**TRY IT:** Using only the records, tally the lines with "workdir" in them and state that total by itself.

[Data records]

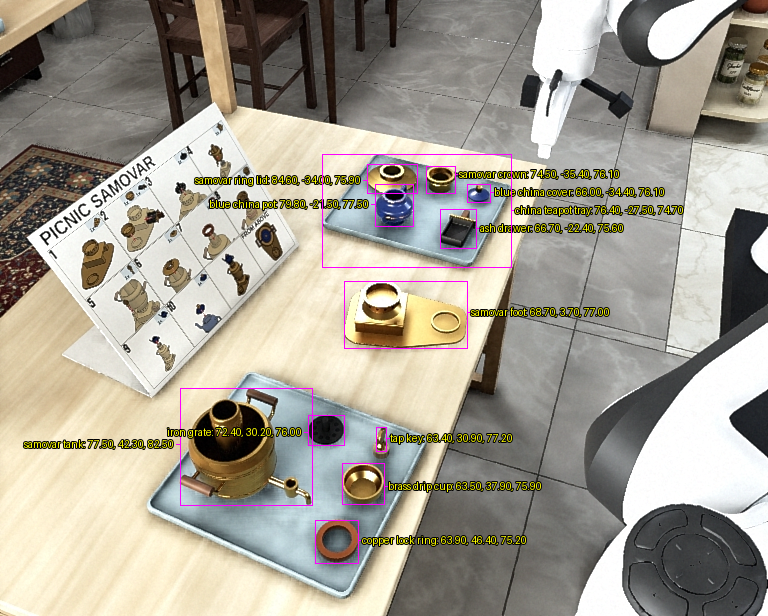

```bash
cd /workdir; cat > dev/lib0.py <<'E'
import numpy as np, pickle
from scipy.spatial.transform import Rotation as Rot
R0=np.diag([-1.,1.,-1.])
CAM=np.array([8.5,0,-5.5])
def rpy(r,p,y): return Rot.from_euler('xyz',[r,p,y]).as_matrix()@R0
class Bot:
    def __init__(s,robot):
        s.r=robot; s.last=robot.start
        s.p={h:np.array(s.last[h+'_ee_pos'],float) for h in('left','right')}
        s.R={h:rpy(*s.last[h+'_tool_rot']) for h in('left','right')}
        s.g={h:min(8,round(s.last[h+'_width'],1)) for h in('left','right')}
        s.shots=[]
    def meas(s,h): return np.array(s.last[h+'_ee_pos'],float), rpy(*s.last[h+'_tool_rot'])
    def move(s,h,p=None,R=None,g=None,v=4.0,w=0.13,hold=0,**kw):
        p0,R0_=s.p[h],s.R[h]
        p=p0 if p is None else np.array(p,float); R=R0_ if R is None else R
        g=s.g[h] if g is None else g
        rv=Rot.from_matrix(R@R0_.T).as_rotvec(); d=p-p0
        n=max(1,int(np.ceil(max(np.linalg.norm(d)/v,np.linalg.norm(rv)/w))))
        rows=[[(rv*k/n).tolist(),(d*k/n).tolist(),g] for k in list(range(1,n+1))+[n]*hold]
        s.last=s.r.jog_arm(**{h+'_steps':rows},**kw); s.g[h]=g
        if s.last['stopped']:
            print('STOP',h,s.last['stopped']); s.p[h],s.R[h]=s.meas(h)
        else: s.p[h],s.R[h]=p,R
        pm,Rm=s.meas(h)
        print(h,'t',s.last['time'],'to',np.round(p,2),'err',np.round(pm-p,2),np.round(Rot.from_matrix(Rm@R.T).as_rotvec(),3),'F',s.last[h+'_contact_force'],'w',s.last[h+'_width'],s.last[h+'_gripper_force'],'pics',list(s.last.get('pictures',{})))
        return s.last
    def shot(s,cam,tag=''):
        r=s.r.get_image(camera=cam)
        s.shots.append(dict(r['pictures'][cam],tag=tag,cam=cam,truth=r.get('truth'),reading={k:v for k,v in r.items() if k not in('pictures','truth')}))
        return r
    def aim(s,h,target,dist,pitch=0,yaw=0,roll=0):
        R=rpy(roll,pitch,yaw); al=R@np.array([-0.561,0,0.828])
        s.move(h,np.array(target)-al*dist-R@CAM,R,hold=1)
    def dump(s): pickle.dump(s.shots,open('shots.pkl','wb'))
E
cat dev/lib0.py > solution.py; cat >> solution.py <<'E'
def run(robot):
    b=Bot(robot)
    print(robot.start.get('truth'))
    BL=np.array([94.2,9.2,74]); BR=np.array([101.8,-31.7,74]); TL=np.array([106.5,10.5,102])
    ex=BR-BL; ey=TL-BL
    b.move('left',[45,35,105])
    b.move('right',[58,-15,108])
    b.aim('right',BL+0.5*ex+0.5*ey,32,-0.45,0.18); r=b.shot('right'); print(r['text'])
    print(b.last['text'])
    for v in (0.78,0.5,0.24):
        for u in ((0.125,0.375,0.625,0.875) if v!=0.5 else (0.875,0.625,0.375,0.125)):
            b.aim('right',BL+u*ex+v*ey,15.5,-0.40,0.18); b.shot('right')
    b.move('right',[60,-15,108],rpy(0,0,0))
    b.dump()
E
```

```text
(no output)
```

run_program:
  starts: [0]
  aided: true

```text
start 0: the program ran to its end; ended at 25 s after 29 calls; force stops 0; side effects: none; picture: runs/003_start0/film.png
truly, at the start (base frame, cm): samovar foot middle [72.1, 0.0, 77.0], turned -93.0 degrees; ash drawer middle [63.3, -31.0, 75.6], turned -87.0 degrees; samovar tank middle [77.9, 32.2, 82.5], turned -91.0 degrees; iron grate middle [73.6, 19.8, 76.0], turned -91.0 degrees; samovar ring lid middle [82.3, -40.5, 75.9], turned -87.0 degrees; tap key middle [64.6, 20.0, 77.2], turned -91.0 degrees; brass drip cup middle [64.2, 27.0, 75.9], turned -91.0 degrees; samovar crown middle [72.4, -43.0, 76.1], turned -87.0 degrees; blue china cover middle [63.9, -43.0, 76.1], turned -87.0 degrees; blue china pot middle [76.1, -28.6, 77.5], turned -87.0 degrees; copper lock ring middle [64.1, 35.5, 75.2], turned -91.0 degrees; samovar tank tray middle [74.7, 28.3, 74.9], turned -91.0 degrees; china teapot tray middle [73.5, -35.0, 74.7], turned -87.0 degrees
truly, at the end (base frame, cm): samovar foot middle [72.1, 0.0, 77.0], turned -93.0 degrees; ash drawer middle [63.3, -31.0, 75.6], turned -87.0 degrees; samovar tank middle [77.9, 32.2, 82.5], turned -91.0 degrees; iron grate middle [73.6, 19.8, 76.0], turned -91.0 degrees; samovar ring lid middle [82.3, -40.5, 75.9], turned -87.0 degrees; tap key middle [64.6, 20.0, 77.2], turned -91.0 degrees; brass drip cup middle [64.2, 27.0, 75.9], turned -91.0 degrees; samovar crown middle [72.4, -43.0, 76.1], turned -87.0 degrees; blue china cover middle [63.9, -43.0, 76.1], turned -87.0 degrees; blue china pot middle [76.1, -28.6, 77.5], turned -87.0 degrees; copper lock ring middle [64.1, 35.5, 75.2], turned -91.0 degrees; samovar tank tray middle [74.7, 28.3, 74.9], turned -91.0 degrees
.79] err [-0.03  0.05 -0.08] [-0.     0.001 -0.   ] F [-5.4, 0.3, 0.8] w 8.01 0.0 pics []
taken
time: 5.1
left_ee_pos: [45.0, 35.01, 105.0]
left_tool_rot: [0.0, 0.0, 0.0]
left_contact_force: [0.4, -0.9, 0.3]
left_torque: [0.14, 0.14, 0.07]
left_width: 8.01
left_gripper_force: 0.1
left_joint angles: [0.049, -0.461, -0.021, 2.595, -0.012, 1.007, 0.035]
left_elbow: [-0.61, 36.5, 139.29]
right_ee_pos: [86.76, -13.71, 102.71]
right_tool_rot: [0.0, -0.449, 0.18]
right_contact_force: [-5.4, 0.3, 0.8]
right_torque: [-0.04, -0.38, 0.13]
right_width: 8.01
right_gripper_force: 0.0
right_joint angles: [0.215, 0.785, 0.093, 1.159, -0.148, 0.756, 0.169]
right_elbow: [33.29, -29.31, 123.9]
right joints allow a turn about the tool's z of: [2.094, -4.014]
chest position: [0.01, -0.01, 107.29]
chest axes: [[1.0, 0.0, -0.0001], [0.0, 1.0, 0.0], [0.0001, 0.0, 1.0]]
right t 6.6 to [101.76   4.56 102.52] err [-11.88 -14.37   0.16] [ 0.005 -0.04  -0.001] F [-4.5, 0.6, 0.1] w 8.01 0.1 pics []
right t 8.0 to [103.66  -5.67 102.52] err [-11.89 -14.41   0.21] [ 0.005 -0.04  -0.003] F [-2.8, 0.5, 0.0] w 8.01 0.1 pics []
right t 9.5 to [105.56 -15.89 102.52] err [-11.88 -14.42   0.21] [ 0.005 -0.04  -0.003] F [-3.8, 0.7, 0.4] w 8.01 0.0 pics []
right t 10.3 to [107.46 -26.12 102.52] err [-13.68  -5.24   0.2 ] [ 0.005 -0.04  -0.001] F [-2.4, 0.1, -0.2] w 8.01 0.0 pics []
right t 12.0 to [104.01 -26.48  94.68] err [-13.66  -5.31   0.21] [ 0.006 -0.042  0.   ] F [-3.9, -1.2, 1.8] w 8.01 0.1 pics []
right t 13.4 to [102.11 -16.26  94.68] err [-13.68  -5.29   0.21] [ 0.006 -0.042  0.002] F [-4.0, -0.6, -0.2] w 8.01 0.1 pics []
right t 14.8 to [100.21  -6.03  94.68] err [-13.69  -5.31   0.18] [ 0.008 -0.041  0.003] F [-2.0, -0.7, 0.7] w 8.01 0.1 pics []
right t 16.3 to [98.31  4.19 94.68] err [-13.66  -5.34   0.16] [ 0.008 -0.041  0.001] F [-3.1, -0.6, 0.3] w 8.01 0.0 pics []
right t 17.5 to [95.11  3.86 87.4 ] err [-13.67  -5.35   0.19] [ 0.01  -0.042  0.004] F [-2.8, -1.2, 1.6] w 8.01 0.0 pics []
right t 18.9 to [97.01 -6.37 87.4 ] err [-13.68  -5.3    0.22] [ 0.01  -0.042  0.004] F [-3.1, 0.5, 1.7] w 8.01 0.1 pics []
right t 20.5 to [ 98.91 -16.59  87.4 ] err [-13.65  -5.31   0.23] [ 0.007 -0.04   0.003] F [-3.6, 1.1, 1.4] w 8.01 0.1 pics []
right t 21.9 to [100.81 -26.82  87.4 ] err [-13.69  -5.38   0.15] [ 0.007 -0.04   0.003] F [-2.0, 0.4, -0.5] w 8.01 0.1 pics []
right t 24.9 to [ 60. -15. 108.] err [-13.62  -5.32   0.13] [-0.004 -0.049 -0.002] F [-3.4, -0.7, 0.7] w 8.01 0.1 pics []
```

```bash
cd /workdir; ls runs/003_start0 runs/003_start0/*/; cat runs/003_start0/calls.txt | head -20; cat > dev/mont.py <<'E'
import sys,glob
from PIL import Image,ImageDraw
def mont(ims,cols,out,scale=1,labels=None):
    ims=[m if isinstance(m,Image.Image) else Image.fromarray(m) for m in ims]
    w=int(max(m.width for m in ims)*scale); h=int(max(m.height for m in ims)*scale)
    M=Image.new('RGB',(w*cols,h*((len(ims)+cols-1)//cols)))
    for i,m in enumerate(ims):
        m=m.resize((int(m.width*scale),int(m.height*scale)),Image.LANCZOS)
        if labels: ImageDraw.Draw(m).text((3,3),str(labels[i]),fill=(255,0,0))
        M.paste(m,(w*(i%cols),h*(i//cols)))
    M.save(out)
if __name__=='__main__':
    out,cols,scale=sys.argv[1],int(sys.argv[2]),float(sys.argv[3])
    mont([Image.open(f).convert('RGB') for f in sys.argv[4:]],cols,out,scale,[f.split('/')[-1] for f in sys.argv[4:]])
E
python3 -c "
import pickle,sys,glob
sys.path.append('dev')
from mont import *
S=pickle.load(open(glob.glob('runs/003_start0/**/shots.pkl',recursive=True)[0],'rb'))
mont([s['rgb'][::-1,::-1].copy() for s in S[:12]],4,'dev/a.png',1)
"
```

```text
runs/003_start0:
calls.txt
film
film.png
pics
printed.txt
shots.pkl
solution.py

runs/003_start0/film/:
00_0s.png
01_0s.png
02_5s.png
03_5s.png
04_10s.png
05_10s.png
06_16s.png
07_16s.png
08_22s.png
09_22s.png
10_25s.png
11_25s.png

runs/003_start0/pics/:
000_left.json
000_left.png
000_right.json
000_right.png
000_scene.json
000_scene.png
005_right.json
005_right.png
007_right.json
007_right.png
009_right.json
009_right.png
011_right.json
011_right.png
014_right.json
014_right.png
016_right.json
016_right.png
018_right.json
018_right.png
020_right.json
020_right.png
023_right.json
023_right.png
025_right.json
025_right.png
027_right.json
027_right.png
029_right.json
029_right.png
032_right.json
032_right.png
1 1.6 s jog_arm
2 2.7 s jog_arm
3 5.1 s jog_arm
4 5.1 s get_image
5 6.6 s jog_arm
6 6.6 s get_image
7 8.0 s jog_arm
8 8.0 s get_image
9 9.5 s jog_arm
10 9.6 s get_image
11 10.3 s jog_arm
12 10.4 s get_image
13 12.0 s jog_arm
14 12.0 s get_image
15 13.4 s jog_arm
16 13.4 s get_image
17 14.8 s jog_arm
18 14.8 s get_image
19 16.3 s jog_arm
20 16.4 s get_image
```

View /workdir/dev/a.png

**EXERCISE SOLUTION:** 3